Preemie: care, nicu, feeding, and development

5 minutes
Parents observing an incubator in a neonatal unit for a premature baby

A preemie can arrive earlier than expected, and suddenly parenting is full of monitors, medical terms, and waiting. Will breathing settle? Why does feeding take so long? When can you finally take your baby home? These worries are normal, especially when your newborn looks so small and yet is doing such a big job: growing outside the womb.

What “preemie” means

A preemie is a baby born before 37 completed weeks of pregnancy. Doctors calculate gestational age from the first day of the last menstrual period and confirm it with ultrasound.

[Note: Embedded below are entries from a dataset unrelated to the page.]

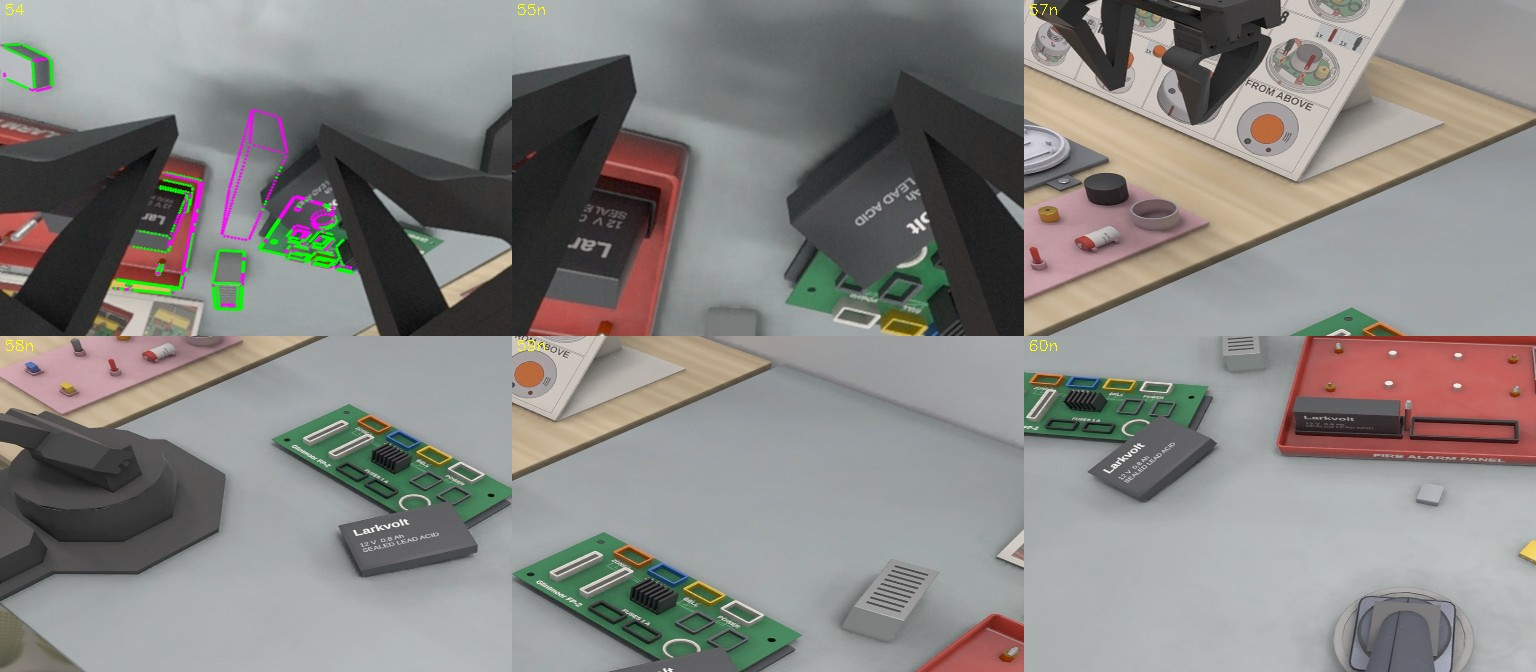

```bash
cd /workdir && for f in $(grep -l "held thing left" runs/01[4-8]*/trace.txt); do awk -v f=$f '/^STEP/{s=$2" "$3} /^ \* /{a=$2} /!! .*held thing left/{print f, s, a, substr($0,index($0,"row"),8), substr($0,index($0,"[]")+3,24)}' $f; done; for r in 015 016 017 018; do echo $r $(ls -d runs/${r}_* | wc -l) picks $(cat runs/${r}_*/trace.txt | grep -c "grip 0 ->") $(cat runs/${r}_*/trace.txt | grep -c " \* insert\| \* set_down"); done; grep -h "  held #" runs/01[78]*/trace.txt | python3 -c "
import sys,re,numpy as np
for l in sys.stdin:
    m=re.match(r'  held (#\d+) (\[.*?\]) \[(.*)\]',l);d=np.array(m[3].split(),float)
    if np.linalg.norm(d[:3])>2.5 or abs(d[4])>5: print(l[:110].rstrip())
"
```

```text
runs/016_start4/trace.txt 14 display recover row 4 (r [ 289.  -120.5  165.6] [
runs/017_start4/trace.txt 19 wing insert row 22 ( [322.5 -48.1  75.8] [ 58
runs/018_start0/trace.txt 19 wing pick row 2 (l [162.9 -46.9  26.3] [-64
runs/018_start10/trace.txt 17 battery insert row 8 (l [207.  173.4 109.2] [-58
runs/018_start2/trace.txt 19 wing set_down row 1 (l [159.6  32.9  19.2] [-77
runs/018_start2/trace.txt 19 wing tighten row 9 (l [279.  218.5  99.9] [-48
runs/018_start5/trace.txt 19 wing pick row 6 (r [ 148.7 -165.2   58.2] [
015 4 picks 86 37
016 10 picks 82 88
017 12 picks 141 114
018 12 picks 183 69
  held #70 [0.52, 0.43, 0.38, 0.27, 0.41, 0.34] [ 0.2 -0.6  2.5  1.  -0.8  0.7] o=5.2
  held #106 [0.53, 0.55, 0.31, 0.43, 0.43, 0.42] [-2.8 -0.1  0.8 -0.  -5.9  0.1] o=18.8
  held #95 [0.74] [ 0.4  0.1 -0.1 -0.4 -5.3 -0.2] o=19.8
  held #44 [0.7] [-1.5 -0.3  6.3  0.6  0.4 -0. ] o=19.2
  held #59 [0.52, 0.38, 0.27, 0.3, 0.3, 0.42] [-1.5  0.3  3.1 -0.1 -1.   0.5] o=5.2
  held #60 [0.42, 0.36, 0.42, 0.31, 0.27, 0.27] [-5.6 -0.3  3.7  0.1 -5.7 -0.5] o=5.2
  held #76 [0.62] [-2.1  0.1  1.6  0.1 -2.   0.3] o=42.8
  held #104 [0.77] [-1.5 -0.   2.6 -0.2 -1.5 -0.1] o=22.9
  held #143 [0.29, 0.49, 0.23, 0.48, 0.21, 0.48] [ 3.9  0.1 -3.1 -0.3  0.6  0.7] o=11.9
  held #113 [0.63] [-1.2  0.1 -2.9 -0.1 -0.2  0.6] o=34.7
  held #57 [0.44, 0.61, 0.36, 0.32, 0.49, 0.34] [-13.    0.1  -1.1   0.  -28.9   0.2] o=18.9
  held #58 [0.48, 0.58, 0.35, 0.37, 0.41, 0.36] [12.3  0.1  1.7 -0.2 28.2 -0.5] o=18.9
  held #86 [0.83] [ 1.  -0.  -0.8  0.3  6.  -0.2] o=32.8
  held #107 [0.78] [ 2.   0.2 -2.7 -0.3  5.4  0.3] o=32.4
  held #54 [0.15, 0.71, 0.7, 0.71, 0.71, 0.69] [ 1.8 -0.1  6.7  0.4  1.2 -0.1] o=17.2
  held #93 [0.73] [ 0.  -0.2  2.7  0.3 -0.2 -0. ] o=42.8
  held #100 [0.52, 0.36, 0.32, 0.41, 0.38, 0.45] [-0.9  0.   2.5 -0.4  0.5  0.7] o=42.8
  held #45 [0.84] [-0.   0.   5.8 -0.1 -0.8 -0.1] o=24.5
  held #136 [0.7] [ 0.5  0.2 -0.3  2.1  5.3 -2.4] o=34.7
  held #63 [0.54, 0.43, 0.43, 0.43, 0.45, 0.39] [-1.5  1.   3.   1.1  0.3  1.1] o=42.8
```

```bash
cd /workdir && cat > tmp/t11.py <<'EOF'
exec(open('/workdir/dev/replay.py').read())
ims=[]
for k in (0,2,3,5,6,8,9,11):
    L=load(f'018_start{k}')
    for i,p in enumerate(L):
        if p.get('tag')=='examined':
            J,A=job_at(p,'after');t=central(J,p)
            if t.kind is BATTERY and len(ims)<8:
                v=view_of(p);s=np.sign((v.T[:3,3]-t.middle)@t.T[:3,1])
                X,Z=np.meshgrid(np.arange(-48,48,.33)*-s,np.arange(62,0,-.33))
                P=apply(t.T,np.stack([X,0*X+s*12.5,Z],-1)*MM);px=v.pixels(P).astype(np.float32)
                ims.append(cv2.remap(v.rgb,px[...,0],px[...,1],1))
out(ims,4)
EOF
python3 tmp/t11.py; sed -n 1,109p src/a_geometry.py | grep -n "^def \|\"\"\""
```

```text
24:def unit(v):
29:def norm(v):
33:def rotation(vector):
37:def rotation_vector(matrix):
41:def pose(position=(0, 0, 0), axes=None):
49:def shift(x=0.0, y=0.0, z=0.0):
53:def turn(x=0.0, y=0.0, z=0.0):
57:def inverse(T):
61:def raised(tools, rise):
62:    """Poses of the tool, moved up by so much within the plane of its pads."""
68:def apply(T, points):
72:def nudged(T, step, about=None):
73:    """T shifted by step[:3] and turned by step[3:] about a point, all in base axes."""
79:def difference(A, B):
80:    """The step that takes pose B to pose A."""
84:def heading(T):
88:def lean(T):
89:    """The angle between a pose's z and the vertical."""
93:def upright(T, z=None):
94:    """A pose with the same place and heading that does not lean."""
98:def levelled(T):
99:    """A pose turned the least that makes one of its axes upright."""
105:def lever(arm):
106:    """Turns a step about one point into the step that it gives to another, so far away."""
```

Being born early can affect how ready a baby is to breathe, feed, keep warm, and fight infection. Even one extra week in the uterus may improve lung maturity and feeding stamina.

You may also hear:

  • Preterm: the medical term for a baby born early
  • Postmenstrual age (PMA): gestational age at birth + weeks since birth
  • Term-equivalent age: around 40 weeks PMA

Preterm, low birth weight, SGA: different labels

  • Preterm: <37 weeks
  • Low birth weight (LBW): <2,500 g
  • Very low birth weight (VLBW): <1,500 g
  • Extremely low birth weight (ELBW): <1,000 g
  • Small for gestational age (SGA): <10th percentile for that gestational age

A baby can be a preemie and not SGA (small mainly because of early birth). A baby can be term and still SGA (growth restriction in pregnancy).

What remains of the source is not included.